On the country level, consider the United Kingdom. The most recent report from the Tax Foundation on “international tax competitiveness” ranks the United Kingdom twenty-ninth out of thirty-eight countries studied. Just recently, the country experienced negative per capita GDP growth and has seen its standard of living fall behind many peer countries due to its weak economic performance over the past decade. Last year, researchers from the London School of Economics found that while the UK, the United States, France, and Germany all experienced relatively worse growth rates in the aftermath of the global financial crisis relative to their previous trends, the United States produced 28 percent more value added per hour than the UK, and the French and Germans were 13 percent and 14 percent more productive per hour than their UK counterparts, respectively. According to the authors, half of this outsized slowdown was simply due to a lack of investment in capital and skills.

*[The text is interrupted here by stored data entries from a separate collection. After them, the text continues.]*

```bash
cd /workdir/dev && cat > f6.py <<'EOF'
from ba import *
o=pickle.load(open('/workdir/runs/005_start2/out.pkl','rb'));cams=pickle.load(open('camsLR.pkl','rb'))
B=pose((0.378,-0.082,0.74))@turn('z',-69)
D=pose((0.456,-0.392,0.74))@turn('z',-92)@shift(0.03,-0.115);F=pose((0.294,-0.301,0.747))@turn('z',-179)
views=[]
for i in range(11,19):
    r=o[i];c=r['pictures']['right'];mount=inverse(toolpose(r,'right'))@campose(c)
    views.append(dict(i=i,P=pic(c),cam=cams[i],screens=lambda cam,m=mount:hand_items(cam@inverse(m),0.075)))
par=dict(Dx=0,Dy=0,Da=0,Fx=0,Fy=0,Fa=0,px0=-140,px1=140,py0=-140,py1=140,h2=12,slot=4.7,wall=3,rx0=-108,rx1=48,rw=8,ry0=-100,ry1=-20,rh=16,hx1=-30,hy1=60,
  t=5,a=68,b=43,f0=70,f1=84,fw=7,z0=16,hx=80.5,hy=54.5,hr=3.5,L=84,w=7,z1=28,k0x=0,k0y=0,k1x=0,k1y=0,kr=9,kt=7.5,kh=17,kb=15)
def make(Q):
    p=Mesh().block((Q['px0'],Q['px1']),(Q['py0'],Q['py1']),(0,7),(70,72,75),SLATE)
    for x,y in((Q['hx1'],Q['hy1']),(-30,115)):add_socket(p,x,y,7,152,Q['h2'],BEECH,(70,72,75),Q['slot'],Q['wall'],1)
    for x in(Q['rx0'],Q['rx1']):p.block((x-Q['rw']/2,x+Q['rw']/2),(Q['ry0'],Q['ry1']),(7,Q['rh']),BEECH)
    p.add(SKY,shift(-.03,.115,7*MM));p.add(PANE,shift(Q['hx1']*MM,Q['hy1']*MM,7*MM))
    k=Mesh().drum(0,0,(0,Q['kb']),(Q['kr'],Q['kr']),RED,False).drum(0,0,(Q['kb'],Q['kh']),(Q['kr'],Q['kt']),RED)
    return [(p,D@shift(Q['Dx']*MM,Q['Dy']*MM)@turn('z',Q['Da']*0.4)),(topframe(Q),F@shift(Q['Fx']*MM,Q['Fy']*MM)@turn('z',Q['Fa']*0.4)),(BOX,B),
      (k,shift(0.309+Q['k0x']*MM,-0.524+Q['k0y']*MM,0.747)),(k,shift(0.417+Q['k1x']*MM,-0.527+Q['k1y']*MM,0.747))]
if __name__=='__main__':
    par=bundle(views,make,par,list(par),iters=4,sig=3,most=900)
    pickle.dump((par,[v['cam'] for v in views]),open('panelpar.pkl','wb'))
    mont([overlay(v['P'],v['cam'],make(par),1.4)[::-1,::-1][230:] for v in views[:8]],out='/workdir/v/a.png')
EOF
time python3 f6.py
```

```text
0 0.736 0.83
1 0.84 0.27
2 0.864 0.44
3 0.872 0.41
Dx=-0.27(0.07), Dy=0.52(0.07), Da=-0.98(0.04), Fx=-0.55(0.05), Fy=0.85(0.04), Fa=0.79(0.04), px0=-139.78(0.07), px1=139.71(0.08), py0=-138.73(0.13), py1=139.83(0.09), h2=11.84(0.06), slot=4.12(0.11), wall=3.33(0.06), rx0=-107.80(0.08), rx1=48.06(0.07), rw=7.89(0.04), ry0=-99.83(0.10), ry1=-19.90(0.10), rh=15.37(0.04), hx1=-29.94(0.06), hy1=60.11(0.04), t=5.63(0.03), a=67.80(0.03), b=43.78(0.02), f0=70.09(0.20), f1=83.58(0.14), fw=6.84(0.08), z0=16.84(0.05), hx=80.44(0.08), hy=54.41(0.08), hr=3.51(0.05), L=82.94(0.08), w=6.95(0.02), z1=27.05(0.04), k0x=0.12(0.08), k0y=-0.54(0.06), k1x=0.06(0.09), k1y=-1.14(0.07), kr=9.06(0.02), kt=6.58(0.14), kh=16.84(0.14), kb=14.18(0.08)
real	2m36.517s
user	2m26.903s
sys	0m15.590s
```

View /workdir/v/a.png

In sum, it is important to remember the wise words of former prime minister Winston Churchill when considering the usefulness of increasing taxation, “I contend that for a nation to try to tax itself into prosperity is like a man standing in a bucket trying to lift himself up by the handle.” Despite what you may hear, the narratives around income taxation and inequality pushed in the media are almost all completely wrong. Thanks to capitalism and free markets, far fewer people today live in poverty than they did fifty years ago, and inequality has not actually exploded. In the United States, the wealthy today pay the lion’s share of all taxes and substantial redistribution is already under way. While some redistribution arguably can on net be a good thing, too much redistribution will backfire and hurt the very people the government is attempting to help.